Такута растерянно посмотрел на Тэми, а затем сжал её руку в ладони, стараясь не двигать повреждённым пальцем. В такие моменты он чувствовал себя чудовищем от того, что испытывал совсем не свойственный для человека его возраста коктейль из эмоций. Он держал руку красивой женщины, только что заботливо потратившей на него медикаменты и время драгоценного сна, но не знал, что должен делать. Иногда он ощущал непреодолимое желание прикоснуться к живому человеку, обнять его, почувствовать тепло и близость, а с Тэми это желание усиливалось вдвойне. Но он так привык жить в мире постоянного самоосуждения, с мыслью о своей чуждости в нормальном обществе, что так и не находил в себе решимости сблизиться хоть с кем-то.
– Тебе нужно отдохнуть. – Тэми поднялась со стула и отвела взгляд.

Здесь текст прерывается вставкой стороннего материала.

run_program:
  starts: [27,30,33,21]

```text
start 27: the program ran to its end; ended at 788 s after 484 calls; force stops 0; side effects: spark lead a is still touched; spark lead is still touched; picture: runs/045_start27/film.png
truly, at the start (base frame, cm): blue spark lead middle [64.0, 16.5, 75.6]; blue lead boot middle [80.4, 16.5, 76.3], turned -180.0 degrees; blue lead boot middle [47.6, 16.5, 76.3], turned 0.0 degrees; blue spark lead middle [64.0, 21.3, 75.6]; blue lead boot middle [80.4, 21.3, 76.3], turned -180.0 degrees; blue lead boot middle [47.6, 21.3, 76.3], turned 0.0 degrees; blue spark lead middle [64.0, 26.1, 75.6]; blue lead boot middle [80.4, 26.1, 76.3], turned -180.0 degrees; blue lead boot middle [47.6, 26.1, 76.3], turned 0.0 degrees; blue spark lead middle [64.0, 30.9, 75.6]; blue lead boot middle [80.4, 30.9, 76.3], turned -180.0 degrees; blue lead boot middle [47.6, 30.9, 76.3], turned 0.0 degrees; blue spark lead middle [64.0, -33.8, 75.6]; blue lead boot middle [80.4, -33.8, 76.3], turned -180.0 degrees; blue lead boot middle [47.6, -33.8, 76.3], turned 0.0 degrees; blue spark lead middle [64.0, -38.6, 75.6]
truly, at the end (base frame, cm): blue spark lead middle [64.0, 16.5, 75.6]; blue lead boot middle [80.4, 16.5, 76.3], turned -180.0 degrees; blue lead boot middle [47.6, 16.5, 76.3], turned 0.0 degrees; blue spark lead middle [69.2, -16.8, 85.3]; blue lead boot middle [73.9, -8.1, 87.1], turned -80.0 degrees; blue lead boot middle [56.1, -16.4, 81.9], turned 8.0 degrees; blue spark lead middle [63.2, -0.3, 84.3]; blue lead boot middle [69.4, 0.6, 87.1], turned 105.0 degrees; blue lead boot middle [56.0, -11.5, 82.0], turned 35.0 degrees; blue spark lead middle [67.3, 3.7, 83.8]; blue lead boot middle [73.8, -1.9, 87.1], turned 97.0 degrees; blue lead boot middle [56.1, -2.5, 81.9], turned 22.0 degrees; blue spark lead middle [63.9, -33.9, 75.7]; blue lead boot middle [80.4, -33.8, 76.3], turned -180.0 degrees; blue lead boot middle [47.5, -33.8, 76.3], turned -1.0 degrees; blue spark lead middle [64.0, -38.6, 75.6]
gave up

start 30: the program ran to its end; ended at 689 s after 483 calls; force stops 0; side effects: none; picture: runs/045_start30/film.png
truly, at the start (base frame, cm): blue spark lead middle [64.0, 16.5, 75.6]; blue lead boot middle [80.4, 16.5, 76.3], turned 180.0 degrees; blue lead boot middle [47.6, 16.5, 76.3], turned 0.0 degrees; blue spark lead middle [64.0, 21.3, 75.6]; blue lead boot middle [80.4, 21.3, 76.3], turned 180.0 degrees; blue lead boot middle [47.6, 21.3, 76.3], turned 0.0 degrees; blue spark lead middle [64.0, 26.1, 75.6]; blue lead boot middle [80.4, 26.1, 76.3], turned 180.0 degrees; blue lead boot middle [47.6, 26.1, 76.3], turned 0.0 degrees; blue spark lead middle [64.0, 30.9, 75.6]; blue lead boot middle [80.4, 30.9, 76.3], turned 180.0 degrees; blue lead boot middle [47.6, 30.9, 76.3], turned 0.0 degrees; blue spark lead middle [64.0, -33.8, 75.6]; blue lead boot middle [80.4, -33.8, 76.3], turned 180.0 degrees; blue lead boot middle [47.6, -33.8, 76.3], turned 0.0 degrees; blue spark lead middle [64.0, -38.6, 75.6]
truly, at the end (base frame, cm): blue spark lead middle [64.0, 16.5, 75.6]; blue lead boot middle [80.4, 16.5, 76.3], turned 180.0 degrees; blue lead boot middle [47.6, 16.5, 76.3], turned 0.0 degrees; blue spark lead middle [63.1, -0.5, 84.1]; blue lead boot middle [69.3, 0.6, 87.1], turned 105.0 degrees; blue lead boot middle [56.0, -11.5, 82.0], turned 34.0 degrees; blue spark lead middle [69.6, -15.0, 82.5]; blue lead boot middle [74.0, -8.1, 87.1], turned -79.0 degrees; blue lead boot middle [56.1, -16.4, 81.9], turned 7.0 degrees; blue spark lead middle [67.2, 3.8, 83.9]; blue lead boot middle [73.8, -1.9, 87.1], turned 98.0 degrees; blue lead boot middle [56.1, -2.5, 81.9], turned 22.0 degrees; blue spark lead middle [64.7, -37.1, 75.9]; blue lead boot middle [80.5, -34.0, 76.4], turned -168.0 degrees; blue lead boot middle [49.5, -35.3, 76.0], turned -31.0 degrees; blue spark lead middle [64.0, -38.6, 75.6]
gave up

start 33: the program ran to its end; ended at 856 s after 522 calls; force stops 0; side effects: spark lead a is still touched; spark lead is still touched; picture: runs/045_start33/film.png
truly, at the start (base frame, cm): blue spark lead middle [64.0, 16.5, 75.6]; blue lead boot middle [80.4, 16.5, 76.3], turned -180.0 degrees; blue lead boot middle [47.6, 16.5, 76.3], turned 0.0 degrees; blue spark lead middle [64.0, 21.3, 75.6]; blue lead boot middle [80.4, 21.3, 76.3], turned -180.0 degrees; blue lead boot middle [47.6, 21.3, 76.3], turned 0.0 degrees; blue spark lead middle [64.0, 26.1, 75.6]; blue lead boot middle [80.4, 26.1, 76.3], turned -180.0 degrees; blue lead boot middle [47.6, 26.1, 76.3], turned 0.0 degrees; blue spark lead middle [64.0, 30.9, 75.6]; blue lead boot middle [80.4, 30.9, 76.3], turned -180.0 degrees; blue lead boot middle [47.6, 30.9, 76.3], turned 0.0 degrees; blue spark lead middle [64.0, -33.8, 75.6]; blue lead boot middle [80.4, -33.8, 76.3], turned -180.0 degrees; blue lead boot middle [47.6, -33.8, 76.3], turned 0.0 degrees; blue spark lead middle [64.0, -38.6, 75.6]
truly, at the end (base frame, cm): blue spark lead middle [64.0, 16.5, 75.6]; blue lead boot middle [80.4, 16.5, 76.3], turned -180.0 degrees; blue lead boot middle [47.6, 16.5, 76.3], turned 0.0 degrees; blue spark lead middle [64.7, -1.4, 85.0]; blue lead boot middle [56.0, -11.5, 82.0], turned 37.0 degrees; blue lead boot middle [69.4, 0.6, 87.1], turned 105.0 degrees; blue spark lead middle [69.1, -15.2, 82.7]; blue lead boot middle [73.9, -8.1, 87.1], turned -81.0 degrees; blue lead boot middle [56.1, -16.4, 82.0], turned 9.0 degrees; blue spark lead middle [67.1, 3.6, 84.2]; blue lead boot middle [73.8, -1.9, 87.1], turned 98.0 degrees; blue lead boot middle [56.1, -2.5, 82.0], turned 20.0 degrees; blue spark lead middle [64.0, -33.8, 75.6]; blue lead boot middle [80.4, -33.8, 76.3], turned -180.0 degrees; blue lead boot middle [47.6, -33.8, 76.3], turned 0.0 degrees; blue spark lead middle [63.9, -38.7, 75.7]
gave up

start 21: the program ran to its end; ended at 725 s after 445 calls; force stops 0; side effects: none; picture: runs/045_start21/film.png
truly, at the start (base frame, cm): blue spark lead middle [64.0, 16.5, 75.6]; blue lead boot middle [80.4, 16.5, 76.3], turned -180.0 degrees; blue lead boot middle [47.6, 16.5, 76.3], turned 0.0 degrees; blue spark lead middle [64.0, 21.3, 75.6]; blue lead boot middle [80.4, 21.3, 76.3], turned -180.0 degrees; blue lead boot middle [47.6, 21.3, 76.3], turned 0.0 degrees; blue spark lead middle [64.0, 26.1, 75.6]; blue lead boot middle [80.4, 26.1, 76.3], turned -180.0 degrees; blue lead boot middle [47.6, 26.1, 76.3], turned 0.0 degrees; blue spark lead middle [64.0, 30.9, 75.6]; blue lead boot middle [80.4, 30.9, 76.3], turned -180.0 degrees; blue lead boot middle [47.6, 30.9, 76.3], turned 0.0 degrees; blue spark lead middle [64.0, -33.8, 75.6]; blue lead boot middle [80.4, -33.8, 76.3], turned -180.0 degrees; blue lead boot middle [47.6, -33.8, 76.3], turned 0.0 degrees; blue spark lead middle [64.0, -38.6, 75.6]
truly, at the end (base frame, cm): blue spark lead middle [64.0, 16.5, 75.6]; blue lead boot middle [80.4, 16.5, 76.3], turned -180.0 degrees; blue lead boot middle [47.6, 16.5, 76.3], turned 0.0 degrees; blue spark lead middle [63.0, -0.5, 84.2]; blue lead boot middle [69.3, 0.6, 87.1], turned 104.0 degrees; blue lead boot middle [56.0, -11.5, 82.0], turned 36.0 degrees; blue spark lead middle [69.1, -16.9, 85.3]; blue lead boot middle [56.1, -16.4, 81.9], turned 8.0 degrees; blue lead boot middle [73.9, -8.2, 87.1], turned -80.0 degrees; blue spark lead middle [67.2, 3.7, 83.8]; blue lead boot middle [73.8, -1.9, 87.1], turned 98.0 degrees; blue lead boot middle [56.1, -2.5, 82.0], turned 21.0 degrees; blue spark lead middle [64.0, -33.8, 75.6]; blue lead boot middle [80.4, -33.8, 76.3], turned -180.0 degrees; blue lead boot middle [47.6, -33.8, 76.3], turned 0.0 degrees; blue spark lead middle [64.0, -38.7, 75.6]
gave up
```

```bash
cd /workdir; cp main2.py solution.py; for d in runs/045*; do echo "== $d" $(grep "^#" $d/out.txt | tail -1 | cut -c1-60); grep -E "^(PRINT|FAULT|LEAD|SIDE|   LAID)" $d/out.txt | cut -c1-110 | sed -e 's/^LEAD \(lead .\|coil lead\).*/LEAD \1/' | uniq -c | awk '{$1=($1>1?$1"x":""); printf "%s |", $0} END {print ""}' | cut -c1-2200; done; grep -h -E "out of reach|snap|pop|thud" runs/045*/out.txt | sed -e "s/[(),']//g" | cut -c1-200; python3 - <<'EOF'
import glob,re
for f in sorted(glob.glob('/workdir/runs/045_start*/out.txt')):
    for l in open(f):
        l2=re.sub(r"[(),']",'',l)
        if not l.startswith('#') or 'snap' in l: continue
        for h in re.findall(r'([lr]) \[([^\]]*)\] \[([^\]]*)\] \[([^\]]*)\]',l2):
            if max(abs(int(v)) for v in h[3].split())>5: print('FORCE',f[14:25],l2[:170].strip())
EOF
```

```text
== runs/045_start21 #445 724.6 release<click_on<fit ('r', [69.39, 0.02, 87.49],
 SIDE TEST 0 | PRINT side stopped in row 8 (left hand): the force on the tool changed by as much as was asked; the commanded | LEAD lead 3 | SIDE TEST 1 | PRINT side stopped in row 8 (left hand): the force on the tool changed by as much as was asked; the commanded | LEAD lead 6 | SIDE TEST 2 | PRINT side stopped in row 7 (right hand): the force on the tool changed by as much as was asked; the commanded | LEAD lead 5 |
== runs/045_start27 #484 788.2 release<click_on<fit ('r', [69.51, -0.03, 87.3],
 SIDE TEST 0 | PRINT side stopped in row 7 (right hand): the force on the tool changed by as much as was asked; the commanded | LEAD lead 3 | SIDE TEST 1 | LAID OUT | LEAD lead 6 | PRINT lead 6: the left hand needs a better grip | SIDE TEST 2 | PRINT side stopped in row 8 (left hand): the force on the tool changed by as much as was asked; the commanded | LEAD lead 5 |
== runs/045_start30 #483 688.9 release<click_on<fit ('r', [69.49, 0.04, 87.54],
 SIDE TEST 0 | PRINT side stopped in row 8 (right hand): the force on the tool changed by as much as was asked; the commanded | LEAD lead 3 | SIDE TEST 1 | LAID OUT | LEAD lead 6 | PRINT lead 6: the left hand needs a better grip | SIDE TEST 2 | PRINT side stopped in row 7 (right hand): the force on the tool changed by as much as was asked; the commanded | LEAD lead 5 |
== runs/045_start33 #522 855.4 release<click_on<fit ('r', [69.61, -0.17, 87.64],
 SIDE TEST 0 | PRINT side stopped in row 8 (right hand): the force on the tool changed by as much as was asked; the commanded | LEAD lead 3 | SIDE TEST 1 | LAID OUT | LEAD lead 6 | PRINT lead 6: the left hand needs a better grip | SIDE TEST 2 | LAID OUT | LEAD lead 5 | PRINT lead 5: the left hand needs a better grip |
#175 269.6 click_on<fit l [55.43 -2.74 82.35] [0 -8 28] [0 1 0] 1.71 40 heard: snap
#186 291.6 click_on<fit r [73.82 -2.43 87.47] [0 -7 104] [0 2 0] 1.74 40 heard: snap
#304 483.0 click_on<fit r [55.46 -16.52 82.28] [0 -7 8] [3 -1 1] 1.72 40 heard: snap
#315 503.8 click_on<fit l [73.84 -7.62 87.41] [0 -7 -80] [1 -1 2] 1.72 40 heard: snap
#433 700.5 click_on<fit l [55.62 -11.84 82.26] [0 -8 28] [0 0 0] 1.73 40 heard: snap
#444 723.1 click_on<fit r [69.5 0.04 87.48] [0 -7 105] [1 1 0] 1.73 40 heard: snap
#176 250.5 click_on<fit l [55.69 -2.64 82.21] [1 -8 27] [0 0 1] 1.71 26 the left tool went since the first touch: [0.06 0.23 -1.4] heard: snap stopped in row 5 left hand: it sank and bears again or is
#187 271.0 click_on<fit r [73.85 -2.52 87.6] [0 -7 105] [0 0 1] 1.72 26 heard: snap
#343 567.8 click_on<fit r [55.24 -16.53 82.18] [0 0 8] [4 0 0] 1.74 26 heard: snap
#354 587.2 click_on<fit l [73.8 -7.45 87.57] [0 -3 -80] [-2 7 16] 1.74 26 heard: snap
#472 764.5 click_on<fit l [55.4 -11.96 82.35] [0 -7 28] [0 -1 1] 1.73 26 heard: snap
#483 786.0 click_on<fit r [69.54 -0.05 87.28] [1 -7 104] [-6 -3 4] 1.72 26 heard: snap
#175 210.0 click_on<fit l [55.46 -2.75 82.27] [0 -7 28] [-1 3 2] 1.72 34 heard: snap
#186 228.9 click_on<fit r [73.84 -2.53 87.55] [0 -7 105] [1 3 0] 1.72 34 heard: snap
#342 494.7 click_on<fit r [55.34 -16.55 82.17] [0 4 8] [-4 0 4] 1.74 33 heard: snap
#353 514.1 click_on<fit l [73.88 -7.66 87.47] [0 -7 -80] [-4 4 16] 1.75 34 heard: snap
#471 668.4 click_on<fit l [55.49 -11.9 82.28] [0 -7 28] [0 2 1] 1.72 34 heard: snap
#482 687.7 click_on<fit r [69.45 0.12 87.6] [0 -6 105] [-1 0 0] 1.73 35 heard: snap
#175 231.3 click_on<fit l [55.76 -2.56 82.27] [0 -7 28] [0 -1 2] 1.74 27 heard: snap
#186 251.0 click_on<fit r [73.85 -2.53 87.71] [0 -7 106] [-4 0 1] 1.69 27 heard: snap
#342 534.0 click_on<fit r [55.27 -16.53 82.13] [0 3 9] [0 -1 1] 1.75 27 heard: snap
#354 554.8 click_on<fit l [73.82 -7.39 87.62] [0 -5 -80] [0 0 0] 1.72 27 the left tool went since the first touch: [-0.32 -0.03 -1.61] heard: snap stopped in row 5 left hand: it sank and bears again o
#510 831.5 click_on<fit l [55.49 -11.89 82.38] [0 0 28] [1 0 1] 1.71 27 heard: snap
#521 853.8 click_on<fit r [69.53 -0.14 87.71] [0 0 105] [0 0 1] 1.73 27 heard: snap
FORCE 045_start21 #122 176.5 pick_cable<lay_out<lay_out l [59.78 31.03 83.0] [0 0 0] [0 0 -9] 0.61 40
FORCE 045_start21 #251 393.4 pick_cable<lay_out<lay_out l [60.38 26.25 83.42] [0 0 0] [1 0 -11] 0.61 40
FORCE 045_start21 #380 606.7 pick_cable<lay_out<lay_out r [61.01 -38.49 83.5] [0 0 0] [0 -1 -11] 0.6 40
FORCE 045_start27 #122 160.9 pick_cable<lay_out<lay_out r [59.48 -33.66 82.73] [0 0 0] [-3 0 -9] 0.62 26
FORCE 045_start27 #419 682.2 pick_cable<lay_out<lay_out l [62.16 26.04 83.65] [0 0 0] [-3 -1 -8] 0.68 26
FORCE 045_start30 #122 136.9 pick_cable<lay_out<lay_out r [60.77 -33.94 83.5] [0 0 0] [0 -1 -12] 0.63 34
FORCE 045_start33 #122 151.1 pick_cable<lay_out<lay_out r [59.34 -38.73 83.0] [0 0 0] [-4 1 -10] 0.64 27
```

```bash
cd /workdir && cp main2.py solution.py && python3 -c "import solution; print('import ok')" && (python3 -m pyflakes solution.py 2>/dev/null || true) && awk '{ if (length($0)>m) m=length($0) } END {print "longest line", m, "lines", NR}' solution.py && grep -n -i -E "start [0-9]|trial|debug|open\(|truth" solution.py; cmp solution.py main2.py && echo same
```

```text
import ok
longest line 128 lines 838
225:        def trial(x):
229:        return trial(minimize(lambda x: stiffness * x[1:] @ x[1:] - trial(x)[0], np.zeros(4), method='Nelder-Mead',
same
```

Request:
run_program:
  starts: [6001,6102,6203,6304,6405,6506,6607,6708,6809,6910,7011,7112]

На улице уже светало, и Такуте показалось, что он только что упустил что-то очень важное. Он ненавидел себя за свою неловкость, неумение правильно выражать эмоции и полное отсутствие эмпатии. Когда дело доходило до общения с людьми, ему всегда казалось, что он делает не так абсолютно всё. На работе он был уверенным профессионалом, чётко знающим, что и как нужно делать в каждое мгновение. Таким он был и рядом с нерадивым Сэмом, лишь иногда выводящим его из себя своей непутёвостью. Но когда рядом появлялись люди, напоминающие ему о существовании мира, лежащего за дверями лаборатории, Такута чувствовал себя глупым ребёнком. Он просто не понимал, что должен говорить, как себя вести, а любая попытка казалась фальшивой и смехотворной. Он порой представлял лицо своей матери, тоскливо вздыхающей в дверном проёме, в очередной раз застав сына за заполнением историй болезней в пятничный вечер, когда город начинал гудеть и наконец просыпаться после трудовой недели.
Такута встал и, закрывая за собой дверь, негромко проговорил, чтобы не разбудить соседей:
– Я приду завтра на перевязку… Обязательно.
На улице уже рассвело, и вокруг стали появляться прохожие, суетливо спешащие по своим обычным делам. Они то и дело бросали косые взгляды на Такуту, заросшего уже почти недельной щетиной, измождённо пошатывающегося от бессонной ночи, потерянной крови и болевого шока. Он, словно призрак, плыл по утренней улице, с трудом осознавая действительность. В желудке тянуло от голода, а глаза будто были засыпаны песком и время от времени слипались. Наконец впереди замелькали верхушки деревьев, и, спустясь по старой каменистой дороге, Такута вышел к своему дому, одиноко стоящему недалеко от южных ворот. Увы, утро не обещало быть спокойным, и прямо у дверей его ждал сюрприз – на земле сидел Сэм, держась за разбитую скулу и периодически пытаясь подняться на ноги, а рядом с ним возвышались два мощных гвардейца, пресекающие все его попытки тычками носком сапога в живот.